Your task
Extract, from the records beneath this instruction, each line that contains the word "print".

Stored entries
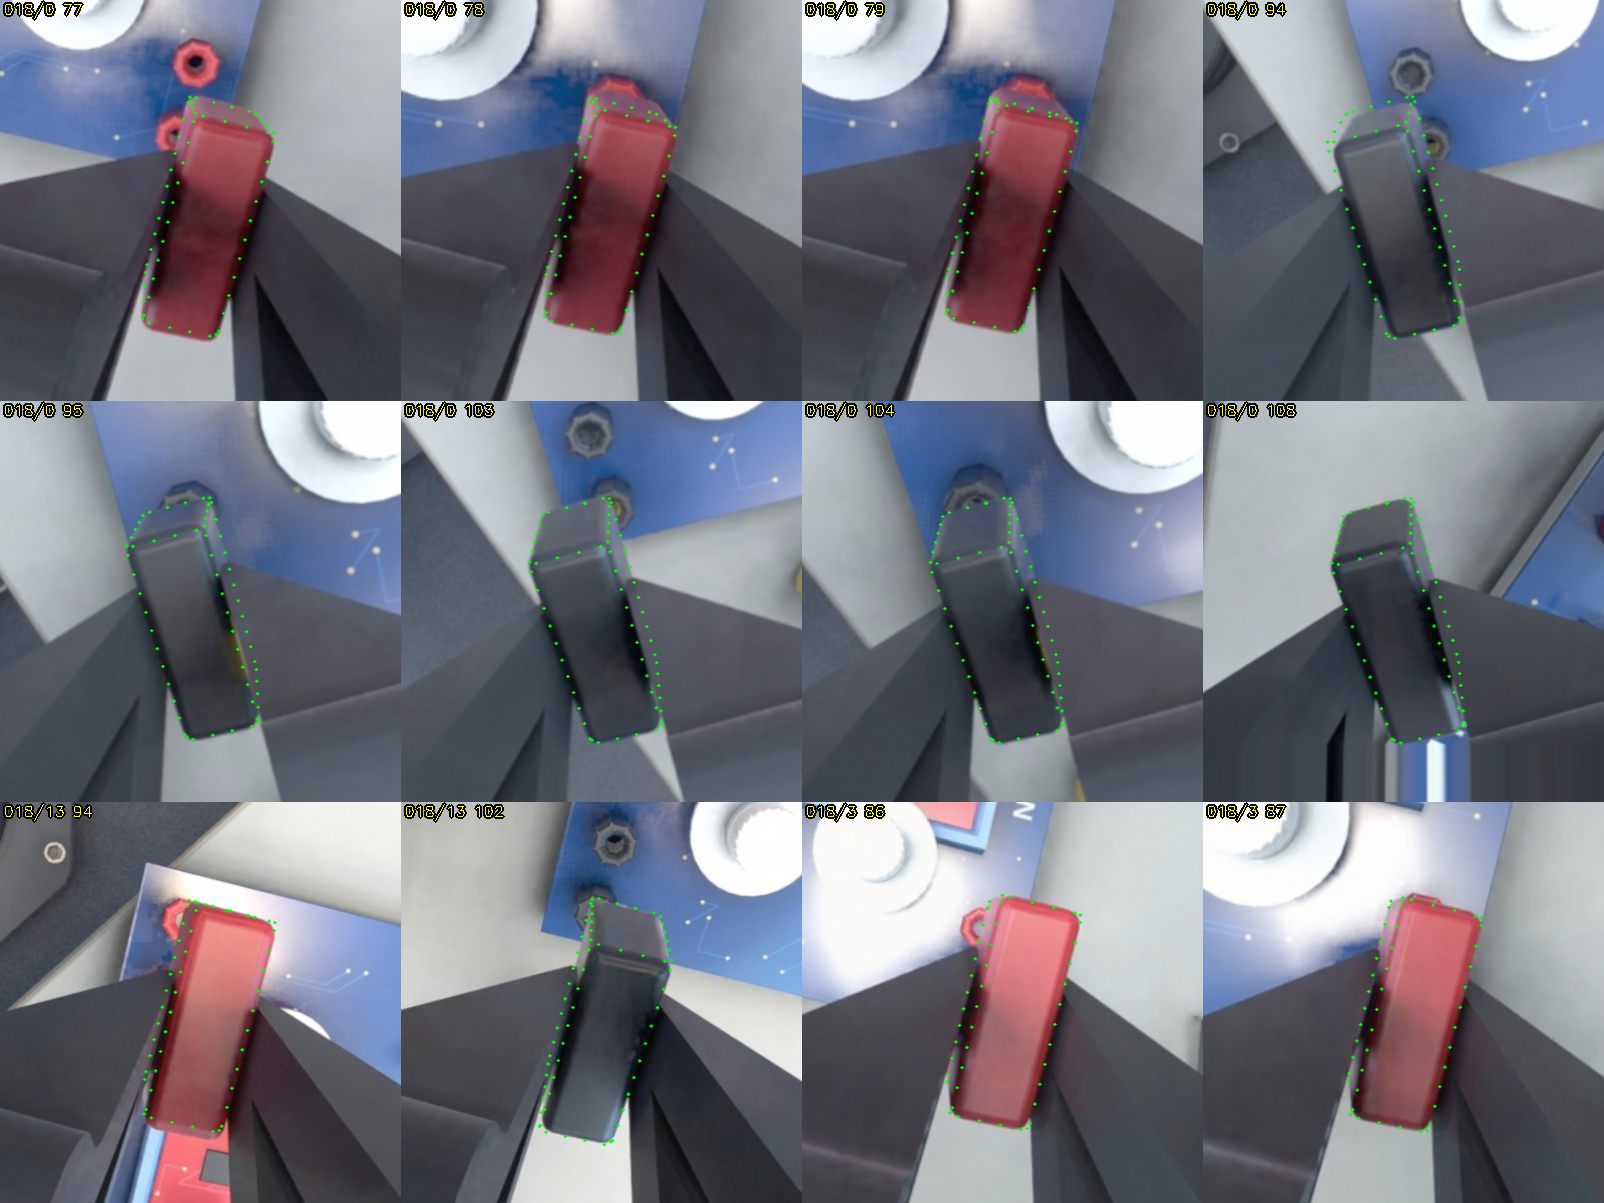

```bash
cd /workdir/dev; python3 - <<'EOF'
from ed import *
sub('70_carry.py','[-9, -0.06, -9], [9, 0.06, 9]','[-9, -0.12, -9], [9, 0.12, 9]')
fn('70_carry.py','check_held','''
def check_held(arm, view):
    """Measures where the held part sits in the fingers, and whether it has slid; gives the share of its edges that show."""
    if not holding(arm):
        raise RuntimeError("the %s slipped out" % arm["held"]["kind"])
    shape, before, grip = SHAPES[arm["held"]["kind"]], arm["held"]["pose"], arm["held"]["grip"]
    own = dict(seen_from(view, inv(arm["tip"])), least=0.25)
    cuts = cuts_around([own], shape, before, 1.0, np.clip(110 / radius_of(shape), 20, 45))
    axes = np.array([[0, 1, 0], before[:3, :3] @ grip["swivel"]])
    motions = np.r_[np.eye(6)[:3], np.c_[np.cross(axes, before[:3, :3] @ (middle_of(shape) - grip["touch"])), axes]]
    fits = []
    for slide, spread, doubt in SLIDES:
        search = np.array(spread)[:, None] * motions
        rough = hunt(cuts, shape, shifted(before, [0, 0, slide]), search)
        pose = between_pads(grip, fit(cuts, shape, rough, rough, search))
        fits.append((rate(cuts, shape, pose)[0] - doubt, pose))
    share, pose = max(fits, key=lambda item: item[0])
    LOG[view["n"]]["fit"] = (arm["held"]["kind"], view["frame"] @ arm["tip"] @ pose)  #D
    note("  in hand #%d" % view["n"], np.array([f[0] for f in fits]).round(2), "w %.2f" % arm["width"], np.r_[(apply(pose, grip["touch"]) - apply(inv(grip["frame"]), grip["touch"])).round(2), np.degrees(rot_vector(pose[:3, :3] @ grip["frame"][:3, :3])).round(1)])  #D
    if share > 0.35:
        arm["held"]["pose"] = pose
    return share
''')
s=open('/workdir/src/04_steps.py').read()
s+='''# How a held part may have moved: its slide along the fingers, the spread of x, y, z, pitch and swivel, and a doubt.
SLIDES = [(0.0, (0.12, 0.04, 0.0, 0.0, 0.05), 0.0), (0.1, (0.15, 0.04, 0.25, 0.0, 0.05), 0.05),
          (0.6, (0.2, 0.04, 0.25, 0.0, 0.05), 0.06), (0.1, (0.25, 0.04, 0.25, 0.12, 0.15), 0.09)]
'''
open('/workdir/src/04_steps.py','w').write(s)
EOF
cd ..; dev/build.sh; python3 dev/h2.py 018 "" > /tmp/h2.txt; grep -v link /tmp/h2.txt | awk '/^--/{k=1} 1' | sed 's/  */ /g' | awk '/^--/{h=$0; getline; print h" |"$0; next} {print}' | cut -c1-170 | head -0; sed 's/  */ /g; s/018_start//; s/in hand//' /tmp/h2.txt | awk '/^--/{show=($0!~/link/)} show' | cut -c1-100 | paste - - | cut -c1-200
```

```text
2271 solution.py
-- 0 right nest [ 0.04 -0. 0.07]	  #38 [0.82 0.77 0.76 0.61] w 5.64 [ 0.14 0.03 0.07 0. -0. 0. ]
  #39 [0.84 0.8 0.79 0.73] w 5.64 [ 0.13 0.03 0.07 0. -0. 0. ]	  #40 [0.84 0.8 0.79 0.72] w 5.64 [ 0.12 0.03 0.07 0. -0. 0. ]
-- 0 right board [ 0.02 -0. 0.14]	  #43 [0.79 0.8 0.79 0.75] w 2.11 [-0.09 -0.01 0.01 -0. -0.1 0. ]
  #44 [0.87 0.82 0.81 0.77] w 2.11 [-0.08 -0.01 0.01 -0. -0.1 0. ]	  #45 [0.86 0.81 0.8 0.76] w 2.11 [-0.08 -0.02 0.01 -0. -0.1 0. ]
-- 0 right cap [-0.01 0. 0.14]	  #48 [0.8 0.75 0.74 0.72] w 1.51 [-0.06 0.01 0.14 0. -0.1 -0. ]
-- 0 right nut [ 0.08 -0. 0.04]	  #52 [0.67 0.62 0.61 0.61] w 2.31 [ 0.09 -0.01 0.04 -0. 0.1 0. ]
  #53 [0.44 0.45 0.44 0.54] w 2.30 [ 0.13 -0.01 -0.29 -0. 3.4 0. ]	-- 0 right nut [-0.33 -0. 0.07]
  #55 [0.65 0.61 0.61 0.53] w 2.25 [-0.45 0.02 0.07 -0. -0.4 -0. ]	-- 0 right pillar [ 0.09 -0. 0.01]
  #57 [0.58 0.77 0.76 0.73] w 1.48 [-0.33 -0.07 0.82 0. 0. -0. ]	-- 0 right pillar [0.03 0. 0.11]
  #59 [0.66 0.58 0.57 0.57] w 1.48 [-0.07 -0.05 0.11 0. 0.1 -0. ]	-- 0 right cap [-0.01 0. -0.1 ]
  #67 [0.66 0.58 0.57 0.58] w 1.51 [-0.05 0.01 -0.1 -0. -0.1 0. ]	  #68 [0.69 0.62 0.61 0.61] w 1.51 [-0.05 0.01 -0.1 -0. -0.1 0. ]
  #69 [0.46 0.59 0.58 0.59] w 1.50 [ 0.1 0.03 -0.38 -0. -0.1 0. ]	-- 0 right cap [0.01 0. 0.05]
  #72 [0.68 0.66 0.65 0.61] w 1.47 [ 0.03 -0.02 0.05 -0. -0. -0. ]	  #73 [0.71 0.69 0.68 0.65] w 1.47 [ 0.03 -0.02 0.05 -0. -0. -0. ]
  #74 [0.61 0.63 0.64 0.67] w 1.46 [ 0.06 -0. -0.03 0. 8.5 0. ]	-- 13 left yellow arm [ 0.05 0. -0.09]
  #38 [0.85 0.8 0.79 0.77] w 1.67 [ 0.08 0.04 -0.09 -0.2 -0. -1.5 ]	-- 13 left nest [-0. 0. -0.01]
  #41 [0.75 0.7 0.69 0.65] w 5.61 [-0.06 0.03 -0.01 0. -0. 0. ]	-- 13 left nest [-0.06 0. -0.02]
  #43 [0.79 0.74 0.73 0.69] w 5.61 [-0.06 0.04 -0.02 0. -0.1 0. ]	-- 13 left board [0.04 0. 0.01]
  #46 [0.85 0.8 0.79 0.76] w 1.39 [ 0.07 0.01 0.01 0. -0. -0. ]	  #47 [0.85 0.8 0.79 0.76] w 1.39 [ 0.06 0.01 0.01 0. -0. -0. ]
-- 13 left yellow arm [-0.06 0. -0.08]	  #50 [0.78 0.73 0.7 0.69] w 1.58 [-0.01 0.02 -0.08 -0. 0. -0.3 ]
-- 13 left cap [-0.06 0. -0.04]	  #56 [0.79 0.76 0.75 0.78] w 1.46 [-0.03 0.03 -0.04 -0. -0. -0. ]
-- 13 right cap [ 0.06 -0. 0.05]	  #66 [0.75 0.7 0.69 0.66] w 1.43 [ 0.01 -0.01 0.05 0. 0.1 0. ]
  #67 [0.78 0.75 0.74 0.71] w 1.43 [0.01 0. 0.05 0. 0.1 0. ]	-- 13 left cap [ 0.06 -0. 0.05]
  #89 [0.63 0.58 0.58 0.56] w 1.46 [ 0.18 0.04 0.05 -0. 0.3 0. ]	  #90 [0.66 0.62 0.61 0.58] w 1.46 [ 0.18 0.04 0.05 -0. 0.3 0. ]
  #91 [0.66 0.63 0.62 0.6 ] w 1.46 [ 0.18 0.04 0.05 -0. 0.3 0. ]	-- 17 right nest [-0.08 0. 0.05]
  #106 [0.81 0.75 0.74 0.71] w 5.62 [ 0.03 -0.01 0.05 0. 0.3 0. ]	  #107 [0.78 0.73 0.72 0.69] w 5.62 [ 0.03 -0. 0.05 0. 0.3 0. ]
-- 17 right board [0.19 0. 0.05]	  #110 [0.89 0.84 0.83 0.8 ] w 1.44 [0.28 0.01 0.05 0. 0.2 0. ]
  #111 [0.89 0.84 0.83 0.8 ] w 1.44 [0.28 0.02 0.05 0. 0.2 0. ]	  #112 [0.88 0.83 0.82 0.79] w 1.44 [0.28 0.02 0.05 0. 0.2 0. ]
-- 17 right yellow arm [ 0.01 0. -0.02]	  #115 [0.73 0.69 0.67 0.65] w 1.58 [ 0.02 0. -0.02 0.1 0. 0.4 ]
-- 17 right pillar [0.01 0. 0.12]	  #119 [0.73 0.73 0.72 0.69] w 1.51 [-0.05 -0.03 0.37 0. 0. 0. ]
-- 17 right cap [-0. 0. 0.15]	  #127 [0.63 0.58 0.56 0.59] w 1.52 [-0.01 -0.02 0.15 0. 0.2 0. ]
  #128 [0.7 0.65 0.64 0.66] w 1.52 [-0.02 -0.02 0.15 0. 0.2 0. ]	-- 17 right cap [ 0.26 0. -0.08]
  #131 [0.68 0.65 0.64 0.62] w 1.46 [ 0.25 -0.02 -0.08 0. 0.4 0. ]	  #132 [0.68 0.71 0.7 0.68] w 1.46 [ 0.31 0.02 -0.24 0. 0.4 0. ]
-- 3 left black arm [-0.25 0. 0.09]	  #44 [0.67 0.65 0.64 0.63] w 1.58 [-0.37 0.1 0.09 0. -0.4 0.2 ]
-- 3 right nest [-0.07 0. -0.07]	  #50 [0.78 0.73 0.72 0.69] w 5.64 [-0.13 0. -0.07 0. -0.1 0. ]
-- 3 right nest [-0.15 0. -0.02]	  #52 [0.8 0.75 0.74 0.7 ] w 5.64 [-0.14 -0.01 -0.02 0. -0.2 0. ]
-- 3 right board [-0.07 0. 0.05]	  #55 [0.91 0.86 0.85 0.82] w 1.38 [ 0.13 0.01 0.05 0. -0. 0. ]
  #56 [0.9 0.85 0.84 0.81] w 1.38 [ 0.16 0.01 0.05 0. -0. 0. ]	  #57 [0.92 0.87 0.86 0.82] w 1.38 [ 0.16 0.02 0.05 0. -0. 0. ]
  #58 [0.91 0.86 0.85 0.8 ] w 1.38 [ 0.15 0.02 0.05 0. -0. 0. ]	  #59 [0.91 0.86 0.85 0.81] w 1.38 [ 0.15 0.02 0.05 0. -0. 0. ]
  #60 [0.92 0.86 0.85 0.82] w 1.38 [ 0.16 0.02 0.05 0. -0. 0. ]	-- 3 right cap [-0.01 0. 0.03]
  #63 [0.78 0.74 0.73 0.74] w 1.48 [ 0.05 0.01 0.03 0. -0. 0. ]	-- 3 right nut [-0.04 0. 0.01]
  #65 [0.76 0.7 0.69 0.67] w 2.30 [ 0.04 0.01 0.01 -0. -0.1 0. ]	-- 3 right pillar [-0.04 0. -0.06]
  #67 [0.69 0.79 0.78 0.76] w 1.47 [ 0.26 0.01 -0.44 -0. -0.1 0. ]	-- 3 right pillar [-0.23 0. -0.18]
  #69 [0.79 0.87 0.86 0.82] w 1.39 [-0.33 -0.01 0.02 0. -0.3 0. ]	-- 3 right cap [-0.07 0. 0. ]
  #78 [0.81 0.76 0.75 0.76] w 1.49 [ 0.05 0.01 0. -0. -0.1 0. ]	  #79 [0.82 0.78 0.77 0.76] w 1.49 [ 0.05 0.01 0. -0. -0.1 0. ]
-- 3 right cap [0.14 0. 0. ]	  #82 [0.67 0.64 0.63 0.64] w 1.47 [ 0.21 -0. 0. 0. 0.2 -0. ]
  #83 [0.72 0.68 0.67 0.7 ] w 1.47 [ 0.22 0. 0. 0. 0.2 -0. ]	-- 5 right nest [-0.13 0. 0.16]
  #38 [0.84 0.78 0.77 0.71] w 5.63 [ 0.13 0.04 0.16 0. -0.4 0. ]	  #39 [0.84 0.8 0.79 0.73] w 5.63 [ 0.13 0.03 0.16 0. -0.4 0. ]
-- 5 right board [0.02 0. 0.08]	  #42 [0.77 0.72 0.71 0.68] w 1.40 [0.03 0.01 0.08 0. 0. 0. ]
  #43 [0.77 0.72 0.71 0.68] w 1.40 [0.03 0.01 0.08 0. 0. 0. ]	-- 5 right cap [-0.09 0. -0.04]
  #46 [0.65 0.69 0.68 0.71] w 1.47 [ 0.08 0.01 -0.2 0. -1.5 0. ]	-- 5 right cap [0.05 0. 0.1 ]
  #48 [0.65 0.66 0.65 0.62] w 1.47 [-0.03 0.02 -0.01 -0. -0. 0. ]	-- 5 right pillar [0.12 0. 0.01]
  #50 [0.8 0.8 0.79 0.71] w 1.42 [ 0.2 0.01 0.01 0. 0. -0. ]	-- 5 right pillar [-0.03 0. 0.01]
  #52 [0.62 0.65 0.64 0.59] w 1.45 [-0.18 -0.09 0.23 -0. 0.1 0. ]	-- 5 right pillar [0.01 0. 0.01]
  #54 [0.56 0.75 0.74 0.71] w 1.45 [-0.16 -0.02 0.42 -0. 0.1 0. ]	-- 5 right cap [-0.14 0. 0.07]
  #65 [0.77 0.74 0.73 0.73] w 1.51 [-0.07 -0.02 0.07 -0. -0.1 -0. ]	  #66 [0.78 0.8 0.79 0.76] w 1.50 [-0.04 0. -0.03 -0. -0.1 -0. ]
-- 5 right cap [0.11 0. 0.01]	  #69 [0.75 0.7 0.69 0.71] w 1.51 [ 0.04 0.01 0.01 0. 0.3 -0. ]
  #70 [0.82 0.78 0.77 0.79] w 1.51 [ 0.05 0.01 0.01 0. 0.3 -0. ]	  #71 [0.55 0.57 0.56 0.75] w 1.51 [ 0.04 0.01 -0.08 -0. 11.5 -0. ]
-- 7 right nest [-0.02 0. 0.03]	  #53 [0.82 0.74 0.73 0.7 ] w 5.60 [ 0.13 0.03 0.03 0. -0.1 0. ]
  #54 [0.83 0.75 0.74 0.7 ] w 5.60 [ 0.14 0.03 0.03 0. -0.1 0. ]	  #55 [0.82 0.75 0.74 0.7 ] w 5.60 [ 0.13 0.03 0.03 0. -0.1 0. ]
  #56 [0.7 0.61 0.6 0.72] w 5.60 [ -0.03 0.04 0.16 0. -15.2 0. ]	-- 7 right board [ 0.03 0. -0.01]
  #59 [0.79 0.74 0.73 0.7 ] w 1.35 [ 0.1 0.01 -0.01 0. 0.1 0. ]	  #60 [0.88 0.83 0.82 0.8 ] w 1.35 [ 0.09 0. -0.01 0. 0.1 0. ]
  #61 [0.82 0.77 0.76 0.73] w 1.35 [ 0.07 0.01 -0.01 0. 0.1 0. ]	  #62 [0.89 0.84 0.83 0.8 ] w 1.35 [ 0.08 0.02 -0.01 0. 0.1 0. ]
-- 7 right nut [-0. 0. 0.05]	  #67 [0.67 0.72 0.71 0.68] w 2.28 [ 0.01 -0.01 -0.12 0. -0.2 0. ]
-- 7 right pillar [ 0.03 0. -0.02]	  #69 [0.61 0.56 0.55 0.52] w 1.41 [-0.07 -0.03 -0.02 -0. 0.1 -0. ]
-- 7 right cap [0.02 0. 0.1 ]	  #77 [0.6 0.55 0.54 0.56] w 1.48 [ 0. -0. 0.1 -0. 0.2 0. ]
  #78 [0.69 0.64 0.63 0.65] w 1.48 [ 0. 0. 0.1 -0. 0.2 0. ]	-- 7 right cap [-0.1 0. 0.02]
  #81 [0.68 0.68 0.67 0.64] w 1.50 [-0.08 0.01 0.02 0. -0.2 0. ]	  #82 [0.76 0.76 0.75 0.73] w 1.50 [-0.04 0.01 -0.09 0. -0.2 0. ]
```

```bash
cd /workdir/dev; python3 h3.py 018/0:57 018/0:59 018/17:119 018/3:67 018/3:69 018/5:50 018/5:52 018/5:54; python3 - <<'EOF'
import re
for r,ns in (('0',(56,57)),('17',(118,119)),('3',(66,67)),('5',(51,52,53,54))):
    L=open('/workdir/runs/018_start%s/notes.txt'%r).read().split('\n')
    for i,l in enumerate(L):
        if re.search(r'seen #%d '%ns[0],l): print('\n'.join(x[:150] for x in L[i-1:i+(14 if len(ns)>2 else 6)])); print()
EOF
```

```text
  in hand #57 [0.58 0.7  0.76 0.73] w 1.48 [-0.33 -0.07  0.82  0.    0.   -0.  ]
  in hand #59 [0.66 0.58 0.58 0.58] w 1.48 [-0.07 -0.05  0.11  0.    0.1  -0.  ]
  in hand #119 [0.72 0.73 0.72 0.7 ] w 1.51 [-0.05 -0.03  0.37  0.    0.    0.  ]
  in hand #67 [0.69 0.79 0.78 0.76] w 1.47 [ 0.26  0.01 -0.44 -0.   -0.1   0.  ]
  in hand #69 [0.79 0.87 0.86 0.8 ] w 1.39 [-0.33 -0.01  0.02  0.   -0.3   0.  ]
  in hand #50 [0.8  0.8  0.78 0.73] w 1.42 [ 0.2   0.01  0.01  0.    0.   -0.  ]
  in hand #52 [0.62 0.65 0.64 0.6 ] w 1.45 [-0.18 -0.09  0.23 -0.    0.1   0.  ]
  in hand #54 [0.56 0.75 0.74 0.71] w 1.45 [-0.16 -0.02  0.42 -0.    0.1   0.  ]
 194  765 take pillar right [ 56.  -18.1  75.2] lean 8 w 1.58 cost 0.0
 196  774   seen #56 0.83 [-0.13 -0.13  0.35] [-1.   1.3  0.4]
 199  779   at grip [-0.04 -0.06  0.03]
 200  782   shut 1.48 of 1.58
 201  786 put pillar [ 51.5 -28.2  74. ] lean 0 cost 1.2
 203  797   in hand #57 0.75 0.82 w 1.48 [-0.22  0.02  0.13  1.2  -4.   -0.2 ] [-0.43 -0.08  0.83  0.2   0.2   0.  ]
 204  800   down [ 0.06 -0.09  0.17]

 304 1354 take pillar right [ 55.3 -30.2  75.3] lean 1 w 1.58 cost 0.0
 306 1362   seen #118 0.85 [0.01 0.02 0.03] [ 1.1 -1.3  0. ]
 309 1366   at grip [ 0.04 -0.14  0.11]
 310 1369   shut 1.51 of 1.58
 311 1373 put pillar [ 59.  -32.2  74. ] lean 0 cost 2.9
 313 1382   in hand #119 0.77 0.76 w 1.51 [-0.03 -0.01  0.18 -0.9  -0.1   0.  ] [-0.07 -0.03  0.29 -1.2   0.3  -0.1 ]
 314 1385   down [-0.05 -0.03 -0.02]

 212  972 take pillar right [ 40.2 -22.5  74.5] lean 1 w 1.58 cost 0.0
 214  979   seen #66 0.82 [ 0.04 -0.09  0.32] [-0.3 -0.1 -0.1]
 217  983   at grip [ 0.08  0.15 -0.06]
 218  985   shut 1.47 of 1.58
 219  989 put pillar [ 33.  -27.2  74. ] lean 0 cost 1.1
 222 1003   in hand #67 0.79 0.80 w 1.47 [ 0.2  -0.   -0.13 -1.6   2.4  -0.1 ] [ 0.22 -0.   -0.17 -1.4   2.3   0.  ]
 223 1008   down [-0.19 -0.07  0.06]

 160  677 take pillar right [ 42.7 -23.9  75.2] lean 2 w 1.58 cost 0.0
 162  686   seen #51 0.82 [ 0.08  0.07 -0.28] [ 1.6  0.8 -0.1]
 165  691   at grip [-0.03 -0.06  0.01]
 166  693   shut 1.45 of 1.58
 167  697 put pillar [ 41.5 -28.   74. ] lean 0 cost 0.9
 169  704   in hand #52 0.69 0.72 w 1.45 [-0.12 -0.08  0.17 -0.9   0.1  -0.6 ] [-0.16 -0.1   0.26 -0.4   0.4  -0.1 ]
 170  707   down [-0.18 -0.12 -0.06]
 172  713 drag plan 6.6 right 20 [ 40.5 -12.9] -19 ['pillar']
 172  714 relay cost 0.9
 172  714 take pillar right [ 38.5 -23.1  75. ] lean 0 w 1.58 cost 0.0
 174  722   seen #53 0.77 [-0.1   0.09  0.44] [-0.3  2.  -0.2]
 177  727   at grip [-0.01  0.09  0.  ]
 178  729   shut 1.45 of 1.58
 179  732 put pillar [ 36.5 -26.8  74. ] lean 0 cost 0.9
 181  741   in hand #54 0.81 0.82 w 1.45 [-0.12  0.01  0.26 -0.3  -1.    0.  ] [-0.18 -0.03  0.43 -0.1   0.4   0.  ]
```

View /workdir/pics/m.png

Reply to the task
cd ..; dev/build.sh; python3 dev/h2.py 018 "" > /tmp/h2.txt; grep -v link /tmp/h2.txt | awk '/^--/{k=1} 1' | sed 's/  */ /g' | awk '/^--/{h=$0; getline; print h" |"$0; next} {print}' | cut -c1-170 | head -0; sed 's/  */ /g; s/018_start//; s/in hand//' /tmp/h2.txt | awk '/^--/{show=($0!~/link/)} show' | cut -c1-100 | paste - - | cut -c1-200
        if re.search(r'seen #%d '%ns[0],l): print('\n'.join(x[:150] for x in L[i-1:i+(14 if len(ns)>2 else 6)])); print()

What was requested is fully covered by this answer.